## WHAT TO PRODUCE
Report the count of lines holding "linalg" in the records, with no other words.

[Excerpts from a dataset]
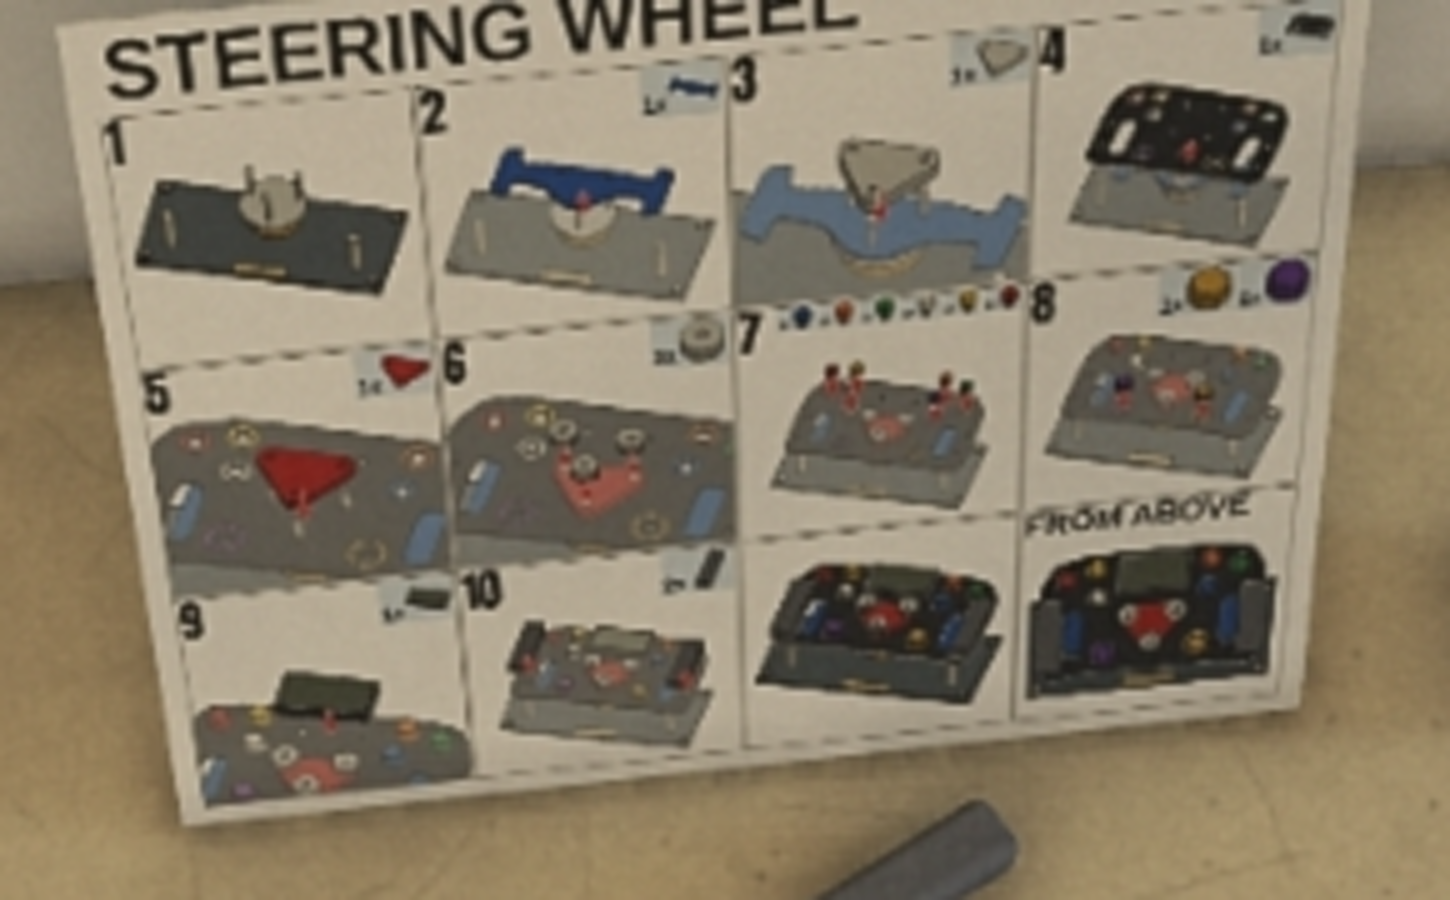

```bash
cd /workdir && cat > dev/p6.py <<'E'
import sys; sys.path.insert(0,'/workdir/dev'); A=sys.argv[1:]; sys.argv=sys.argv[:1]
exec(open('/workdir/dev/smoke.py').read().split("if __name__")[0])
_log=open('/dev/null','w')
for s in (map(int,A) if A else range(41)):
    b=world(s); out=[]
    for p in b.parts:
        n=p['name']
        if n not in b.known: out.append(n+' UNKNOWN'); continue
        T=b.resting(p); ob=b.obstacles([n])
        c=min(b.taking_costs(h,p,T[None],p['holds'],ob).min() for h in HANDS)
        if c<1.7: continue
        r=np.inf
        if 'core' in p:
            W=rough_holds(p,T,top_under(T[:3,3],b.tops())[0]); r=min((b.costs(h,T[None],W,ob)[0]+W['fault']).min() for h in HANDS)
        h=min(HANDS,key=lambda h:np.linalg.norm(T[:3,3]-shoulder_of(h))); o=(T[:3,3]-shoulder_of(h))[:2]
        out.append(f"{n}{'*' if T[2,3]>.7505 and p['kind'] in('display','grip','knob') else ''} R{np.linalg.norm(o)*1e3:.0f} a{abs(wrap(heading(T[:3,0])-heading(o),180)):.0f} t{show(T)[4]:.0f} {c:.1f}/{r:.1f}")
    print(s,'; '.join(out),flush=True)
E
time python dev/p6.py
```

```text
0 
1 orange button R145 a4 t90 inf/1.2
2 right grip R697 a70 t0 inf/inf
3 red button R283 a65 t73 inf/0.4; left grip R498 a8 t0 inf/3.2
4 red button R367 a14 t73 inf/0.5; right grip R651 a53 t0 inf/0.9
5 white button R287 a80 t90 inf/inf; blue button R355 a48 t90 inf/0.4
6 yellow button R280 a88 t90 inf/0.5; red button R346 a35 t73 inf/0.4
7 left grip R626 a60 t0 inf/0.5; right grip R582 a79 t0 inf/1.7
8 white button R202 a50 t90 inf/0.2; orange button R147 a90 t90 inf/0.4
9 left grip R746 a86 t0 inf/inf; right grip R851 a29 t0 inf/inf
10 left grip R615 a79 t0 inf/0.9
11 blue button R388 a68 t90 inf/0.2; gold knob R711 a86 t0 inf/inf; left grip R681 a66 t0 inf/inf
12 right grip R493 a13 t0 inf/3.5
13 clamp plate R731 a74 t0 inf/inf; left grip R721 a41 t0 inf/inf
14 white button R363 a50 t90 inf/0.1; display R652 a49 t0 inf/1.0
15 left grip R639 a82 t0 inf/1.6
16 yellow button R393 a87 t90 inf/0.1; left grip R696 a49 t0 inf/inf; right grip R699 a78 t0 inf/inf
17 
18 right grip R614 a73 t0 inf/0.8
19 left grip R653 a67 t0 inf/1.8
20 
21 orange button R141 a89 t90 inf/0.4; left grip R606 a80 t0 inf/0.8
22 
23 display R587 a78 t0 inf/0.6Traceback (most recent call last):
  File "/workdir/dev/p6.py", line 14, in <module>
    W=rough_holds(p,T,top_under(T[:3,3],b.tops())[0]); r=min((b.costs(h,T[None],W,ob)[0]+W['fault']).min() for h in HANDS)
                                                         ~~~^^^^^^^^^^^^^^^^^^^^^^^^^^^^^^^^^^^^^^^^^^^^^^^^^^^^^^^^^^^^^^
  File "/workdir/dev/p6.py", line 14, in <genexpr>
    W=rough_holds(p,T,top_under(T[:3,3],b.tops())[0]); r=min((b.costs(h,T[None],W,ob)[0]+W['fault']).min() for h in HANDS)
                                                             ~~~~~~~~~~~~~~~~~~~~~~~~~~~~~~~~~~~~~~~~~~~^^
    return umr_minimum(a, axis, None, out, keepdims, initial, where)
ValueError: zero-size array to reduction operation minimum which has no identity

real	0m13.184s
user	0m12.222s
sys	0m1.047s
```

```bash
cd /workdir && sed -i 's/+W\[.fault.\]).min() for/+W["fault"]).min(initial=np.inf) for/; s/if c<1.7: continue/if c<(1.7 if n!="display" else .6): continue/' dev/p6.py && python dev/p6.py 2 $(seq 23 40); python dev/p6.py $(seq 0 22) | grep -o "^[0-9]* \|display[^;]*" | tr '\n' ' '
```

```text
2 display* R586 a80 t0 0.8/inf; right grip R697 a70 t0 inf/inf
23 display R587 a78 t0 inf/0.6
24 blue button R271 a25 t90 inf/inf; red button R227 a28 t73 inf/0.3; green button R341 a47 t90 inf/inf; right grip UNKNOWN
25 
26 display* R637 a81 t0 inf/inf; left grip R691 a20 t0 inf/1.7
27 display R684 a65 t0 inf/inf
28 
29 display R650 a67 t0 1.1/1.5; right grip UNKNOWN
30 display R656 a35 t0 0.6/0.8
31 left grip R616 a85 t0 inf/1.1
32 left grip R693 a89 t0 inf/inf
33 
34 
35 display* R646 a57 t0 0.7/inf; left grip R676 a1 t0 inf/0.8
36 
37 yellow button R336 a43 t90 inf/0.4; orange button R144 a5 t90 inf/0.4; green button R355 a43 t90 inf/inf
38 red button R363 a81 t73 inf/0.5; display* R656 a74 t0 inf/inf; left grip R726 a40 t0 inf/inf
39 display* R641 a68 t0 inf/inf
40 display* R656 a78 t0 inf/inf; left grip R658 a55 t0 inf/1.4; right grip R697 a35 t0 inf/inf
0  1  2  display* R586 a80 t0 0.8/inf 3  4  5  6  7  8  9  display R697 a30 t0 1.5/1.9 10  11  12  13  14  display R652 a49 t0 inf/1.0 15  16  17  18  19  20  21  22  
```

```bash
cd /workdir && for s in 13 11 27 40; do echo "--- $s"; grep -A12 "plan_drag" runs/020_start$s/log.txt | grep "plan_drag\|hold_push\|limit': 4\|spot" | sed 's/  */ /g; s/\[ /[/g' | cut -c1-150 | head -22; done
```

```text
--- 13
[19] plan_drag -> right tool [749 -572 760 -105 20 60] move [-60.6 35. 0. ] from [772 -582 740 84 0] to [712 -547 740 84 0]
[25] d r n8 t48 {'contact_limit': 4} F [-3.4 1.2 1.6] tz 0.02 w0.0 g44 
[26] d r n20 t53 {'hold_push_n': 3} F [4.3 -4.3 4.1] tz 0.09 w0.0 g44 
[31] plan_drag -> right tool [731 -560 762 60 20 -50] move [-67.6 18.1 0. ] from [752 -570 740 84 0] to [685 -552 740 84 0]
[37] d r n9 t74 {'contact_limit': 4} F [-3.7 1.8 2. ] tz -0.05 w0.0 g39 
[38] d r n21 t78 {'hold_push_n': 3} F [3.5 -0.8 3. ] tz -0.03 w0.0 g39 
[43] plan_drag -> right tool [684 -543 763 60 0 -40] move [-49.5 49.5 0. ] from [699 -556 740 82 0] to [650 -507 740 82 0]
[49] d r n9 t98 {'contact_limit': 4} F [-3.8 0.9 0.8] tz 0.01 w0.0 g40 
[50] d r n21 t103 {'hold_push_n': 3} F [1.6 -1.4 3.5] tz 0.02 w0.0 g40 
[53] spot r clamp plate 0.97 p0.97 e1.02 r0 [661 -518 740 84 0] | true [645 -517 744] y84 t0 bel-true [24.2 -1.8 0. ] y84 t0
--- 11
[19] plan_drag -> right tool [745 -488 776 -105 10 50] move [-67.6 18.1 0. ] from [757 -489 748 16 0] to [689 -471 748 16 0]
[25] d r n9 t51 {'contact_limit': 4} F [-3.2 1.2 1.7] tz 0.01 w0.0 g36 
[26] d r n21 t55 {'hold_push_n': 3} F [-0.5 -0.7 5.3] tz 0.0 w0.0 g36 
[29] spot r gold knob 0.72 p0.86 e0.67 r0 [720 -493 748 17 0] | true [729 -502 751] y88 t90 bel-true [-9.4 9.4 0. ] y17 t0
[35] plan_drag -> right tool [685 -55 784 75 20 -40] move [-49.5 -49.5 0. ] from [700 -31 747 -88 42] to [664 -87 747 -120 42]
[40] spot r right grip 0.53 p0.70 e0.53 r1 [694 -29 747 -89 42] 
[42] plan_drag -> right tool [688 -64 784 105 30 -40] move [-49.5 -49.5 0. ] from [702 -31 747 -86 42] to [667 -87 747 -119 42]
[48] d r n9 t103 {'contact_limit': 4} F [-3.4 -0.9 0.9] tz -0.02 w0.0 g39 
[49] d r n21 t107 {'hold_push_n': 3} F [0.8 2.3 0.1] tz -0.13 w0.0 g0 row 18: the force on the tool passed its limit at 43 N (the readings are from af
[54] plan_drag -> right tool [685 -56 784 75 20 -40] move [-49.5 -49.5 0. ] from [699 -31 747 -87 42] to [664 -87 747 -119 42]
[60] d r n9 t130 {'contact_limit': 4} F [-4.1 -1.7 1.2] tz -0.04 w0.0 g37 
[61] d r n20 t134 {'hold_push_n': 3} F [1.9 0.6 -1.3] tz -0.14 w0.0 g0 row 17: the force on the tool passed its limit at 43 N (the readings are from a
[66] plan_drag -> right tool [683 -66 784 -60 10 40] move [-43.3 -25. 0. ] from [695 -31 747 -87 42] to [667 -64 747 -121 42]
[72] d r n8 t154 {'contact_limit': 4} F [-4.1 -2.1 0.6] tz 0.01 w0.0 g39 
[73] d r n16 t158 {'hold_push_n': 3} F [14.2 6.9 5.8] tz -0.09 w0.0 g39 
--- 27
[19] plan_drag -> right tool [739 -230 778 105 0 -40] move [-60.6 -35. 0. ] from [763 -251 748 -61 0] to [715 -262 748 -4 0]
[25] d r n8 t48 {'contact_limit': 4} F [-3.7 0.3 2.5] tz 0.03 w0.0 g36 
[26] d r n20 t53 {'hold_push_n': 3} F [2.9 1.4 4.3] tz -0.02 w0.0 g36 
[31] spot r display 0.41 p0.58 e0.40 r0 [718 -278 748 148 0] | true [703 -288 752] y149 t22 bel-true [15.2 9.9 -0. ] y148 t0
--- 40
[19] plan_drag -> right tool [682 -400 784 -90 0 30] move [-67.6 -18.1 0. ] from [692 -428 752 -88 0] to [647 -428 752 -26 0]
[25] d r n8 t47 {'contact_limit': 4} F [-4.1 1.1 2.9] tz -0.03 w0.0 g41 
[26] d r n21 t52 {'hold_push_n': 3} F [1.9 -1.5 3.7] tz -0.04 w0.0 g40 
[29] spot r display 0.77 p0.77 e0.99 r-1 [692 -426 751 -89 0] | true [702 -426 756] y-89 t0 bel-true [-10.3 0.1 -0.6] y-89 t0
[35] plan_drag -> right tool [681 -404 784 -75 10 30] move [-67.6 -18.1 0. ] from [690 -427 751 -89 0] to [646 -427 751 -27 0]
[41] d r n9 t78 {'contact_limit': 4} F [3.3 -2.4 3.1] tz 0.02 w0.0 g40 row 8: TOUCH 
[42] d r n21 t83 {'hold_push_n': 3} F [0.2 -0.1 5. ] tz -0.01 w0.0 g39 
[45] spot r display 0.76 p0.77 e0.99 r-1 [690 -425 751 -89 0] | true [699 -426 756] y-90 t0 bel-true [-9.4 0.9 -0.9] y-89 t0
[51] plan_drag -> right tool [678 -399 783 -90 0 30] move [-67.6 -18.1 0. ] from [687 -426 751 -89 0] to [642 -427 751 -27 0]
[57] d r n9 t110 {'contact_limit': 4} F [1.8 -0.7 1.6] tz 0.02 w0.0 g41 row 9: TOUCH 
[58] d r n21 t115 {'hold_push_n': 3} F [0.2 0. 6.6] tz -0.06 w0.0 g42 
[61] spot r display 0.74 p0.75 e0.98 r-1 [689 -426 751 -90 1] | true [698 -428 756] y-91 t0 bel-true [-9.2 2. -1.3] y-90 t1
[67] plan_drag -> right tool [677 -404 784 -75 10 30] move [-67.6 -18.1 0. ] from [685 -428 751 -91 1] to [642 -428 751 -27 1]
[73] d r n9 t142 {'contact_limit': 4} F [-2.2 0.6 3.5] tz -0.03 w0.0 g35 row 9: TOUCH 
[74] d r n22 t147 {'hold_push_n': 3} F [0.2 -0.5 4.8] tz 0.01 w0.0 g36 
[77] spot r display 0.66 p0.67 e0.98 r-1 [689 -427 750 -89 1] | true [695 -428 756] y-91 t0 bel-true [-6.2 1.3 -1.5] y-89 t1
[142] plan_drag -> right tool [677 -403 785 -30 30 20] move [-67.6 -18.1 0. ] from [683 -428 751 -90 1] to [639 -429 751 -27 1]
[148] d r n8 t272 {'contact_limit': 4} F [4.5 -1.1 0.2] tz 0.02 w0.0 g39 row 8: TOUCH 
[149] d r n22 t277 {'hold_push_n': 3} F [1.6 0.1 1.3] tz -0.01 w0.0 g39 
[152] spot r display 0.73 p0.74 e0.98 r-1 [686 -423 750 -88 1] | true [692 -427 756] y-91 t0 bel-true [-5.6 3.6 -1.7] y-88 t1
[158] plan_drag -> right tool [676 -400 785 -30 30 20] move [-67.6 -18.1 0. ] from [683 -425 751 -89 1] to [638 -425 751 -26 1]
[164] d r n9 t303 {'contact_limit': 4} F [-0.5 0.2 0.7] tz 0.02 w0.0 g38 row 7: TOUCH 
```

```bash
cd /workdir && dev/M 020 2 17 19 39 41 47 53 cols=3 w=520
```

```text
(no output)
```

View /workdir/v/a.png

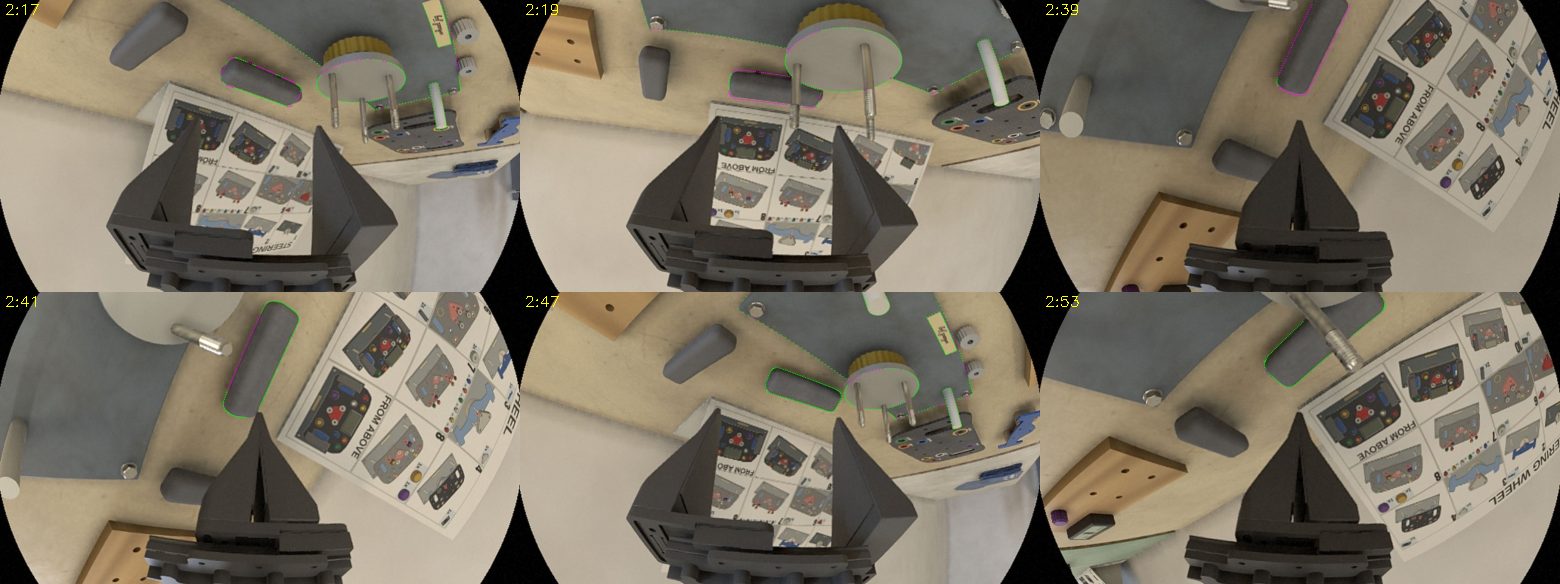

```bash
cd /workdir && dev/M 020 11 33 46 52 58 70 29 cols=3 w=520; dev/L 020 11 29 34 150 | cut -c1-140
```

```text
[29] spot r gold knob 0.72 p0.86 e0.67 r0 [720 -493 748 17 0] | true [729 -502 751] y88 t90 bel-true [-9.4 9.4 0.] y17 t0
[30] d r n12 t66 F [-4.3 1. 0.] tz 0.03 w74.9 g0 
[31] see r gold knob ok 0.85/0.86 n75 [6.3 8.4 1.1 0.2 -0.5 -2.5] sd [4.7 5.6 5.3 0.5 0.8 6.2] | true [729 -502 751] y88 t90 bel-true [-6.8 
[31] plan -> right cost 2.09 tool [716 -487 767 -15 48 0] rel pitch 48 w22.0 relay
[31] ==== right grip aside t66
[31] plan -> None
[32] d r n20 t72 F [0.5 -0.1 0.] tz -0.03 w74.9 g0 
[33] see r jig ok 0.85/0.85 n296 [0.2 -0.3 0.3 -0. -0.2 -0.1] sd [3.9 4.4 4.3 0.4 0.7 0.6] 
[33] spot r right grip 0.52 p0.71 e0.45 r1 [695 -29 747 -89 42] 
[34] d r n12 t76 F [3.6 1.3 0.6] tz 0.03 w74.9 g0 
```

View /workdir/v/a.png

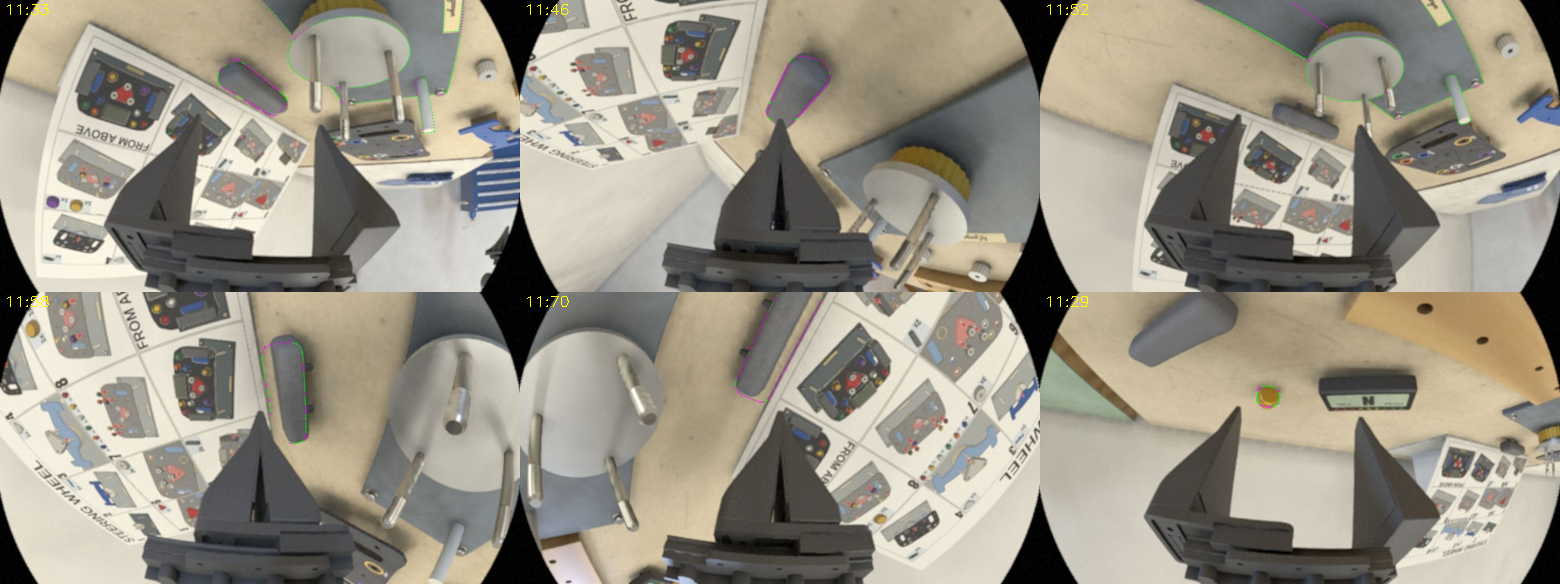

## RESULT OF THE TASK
2